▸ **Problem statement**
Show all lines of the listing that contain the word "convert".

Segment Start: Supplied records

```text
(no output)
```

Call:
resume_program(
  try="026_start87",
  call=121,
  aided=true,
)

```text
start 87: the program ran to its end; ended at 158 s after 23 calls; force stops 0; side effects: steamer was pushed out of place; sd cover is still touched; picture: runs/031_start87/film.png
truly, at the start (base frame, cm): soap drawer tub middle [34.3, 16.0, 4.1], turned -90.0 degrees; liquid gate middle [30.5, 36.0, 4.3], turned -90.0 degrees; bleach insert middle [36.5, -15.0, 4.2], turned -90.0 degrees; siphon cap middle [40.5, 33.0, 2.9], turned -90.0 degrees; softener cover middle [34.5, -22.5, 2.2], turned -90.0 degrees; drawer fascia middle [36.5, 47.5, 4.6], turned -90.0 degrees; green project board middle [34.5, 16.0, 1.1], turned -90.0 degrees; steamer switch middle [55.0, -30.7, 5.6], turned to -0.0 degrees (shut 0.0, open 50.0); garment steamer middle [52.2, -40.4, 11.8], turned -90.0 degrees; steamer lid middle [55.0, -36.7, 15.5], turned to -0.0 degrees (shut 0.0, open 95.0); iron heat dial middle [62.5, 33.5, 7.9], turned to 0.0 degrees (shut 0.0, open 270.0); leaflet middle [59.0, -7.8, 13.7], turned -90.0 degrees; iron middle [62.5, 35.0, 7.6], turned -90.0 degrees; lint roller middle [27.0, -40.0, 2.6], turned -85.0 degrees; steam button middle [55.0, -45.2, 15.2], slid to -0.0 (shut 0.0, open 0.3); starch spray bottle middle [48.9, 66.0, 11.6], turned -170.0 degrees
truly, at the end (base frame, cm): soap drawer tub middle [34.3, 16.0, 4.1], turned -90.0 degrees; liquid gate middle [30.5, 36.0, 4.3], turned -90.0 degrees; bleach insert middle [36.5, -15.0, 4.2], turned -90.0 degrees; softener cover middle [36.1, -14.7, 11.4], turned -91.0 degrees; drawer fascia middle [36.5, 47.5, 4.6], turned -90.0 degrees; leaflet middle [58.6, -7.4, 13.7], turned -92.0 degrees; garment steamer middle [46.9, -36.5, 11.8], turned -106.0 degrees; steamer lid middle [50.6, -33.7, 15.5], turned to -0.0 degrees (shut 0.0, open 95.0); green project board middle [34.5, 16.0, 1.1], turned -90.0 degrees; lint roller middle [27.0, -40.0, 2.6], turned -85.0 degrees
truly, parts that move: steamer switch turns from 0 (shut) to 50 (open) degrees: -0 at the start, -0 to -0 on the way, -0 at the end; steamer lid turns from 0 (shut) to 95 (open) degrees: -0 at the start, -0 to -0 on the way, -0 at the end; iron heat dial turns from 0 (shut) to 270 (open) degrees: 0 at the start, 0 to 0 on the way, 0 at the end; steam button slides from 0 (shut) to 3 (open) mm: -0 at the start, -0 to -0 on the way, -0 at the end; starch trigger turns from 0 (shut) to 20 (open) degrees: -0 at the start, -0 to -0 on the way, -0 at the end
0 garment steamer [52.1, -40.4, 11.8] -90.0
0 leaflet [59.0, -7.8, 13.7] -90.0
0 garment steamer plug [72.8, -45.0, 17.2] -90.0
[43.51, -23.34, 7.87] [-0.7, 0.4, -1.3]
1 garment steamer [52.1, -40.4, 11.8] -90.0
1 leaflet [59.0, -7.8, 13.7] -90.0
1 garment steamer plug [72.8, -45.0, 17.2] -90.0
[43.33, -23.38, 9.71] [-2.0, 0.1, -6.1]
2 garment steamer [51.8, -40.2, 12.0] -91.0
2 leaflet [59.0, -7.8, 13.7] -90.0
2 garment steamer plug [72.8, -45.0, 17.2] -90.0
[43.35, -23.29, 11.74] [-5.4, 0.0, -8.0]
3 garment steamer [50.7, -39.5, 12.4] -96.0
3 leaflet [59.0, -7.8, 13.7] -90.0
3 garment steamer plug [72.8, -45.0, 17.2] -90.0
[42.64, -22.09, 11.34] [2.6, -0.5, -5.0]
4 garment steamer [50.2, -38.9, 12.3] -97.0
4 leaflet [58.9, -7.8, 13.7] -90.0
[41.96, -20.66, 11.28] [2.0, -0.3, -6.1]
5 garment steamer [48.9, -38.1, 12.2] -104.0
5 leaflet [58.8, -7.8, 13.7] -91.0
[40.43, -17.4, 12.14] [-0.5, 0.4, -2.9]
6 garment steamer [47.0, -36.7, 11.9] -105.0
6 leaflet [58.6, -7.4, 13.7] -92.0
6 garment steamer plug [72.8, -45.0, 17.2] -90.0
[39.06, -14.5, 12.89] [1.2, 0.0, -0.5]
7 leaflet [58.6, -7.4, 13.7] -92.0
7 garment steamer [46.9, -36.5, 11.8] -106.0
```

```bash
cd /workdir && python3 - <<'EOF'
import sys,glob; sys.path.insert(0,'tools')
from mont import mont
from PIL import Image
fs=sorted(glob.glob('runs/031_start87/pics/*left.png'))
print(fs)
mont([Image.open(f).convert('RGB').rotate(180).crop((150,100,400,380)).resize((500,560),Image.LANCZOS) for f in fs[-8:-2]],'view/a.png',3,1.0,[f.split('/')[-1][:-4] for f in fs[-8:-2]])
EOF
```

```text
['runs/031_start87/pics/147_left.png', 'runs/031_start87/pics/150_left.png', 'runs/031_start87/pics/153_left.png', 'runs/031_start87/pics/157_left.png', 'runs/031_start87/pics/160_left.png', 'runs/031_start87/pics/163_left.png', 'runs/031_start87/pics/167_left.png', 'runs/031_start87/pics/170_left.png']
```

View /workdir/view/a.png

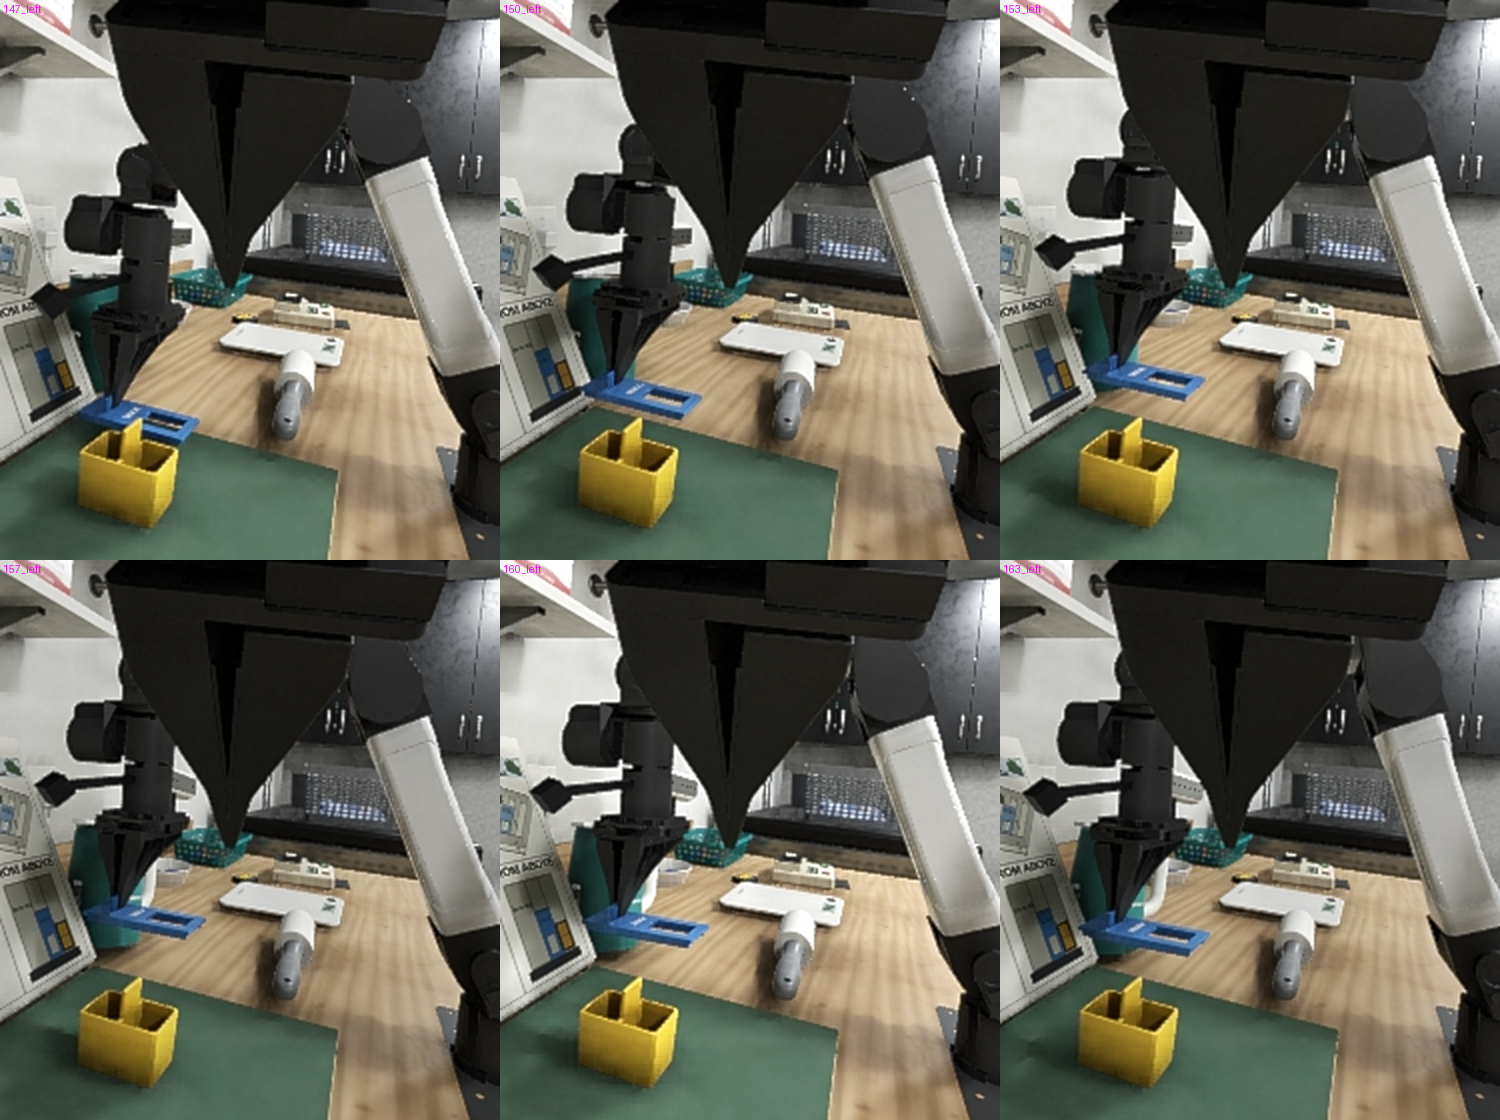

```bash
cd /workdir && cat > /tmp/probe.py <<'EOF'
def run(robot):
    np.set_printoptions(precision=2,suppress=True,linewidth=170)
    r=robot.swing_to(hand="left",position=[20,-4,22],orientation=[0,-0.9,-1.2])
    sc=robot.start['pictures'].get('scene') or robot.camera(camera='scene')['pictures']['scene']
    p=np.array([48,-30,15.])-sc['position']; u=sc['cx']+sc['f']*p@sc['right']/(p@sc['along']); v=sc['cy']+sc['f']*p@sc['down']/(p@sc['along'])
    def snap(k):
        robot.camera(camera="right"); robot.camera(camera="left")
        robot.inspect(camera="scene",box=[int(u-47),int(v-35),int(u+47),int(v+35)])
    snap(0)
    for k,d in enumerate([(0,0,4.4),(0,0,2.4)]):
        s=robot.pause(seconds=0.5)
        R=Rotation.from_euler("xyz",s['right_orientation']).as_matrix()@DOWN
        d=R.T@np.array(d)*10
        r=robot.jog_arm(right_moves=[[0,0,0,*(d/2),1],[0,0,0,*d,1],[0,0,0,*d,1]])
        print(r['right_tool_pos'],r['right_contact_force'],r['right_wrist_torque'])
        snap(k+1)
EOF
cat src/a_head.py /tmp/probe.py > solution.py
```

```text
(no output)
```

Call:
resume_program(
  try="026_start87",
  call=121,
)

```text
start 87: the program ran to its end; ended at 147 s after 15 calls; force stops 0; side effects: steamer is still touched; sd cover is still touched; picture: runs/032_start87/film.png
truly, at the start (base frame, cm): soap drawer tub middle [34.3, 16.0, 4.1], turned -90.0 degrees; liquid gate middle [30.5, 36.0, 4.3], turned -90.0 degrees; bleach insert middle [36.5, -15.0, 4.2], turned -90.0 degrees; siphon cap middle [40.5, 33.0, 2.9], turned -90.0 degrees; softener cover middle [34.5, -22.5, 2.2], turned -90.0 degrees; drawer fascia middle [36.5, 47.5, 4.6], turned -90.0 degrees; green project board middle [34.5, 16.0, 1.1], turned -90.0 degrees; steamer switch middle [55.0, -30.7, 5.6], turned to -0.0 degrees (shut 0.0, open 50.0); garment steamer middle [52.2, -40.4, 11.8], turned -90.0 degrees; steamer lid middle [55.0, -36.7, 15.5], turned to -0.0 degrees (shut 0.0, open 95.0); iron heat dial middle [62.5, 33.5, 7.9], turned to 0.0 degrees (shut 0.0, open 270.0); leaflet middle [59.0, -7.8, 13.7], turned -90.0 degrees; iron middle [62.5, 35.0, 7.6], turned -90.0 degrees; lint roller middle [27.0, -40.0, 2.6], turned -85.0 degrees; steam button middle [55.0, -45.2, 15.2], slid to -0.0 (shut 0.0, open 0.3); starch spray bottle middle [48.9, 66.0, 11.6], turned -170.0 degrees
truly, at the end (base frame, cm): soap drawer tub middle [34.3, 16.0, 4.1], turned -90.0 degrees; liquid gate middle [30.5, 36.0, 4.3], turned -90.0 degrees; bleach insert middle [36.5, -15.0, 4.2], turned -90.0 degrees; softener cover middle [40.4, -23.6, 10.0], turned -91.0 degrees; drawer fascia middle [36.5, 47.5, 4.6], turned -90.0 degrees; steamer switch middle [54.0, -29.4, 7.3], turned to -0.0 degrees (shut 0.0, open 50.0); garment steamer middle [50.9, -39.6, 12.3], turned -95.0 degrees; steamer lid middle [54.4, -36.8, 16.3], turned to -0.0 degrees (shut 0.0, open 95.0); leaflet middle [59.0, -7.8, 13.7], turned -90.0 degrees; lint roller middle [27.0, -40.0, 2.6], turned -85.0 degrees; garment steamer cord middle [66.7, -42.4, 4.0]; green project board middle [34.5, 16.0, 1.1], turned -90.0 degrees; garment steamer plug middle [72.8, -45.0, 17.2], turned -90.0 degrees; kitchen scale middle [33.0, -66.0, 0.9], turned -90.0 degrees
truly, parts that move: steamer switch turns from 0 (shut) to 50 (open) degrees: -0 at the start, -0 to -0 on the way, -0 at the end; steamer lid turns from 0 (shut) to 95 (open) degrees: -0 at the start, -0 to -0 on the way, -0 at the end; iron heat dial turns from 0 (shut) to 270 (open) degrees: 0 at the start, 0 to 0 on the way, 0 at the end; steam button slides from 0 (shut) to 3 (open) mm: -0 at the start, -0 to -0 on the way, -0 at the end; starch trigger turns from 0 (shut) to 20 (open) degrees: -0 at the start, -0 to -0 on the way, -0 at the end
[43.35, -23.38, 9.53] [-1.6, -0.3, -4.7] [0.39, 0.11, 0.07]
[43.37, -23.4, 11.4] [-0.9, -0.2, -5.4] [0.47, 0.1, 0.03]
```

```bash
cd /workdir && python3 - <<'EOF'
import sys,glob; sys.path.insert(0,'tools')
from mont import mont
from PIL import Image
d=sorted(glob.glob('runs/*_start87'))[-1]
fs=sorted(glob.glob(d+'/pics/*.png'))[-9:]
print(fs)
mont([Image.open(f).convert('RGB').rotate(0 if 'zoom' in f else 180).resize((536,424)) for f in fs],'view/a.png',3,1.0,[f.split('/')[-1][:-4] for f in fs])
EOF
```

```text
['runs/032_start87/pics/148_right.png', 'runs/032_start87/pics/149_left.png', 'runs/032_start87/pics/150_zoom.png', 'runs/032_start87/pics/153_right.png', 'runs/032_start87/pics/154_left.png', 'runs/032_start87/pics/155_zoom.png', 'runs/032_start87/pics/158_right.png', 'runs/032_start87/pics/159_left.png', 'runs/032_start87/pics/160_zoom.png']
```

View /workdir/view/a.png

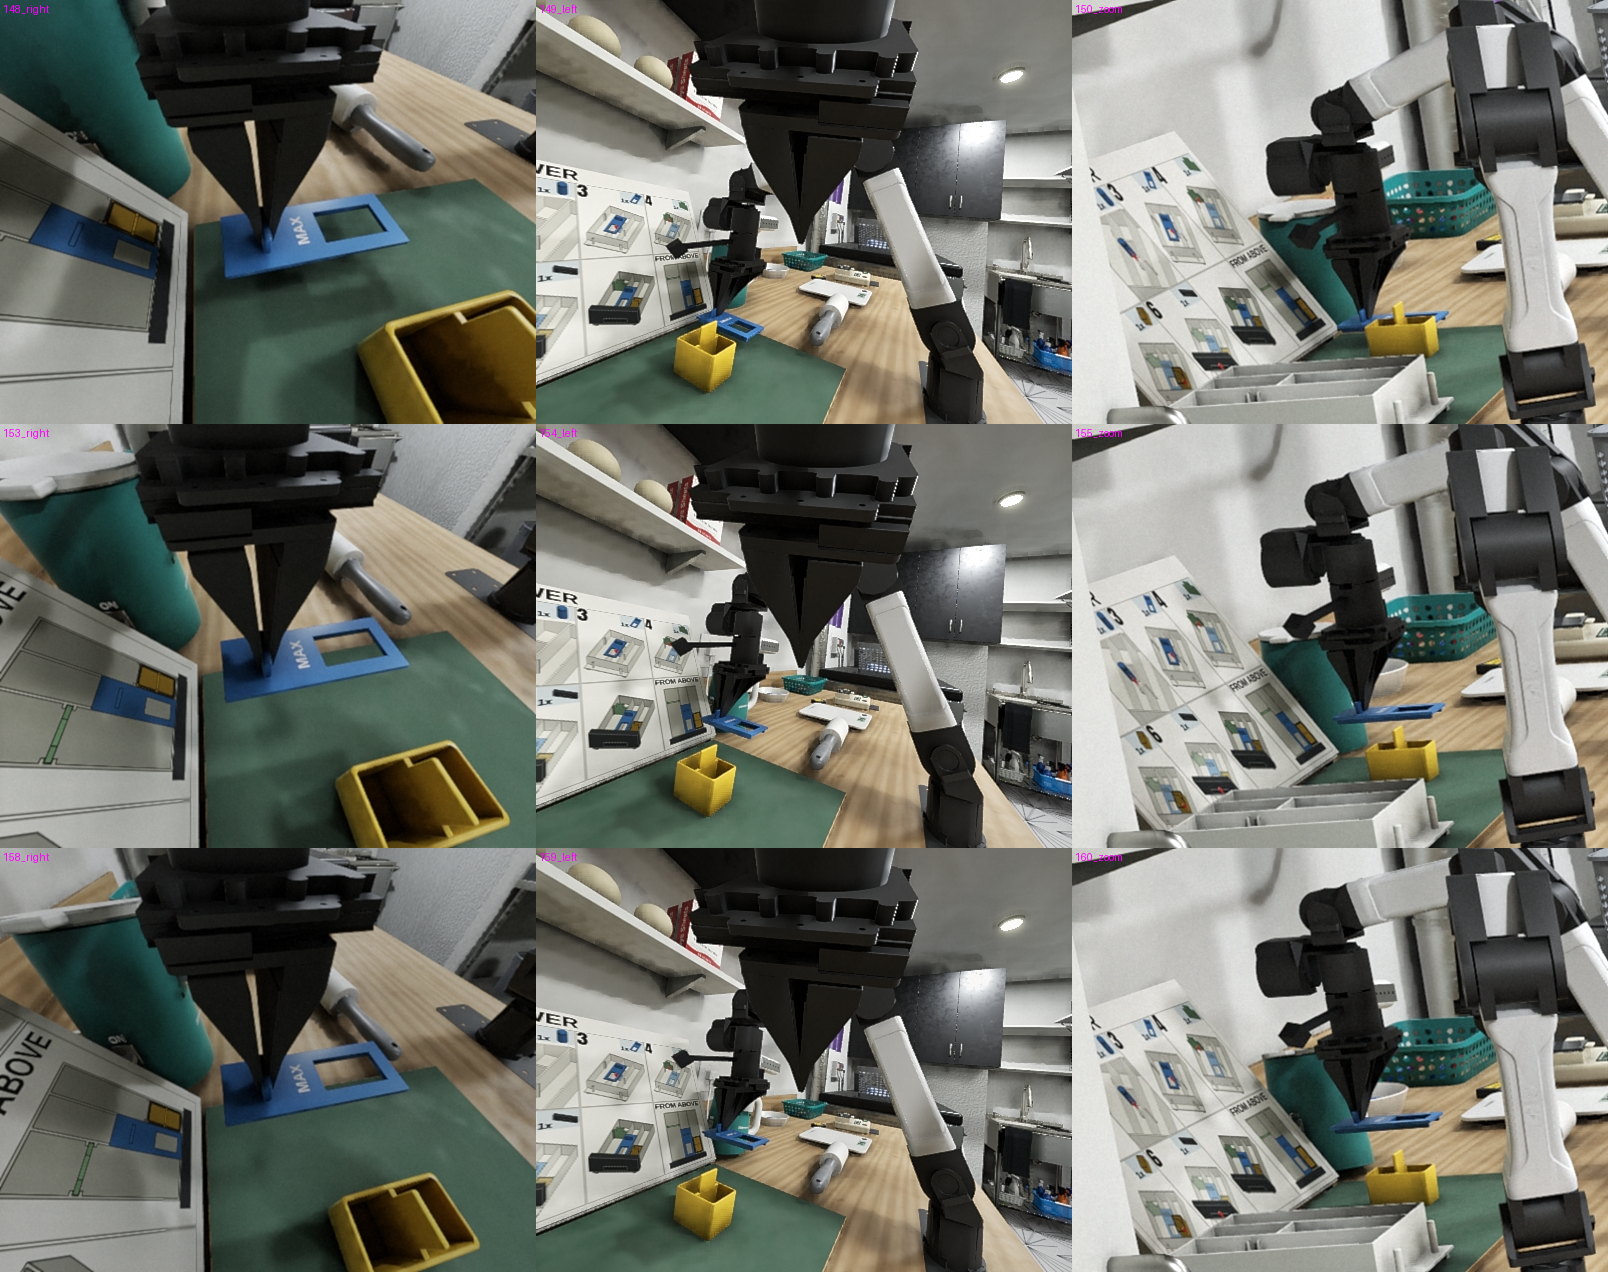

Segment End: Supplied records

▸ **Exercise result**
mont([Image.open(f).convert('RGB').rotate(180).crop((150,100,400,380)).resize((500,560),Image.LANCZOS) for f in fs[-8:-2]],'view/a.png',3,1.0,[f.split('/')[-1][:-4] for f in fs[-8:-2]])
mont([Image.open(f).convert('RGB').rotate(0 if 'zoom' in f else 180).resize((536,424)) for f in fs],'view/a.png',3,1.0,[f.split('/')[-1][:-4] for f in fs])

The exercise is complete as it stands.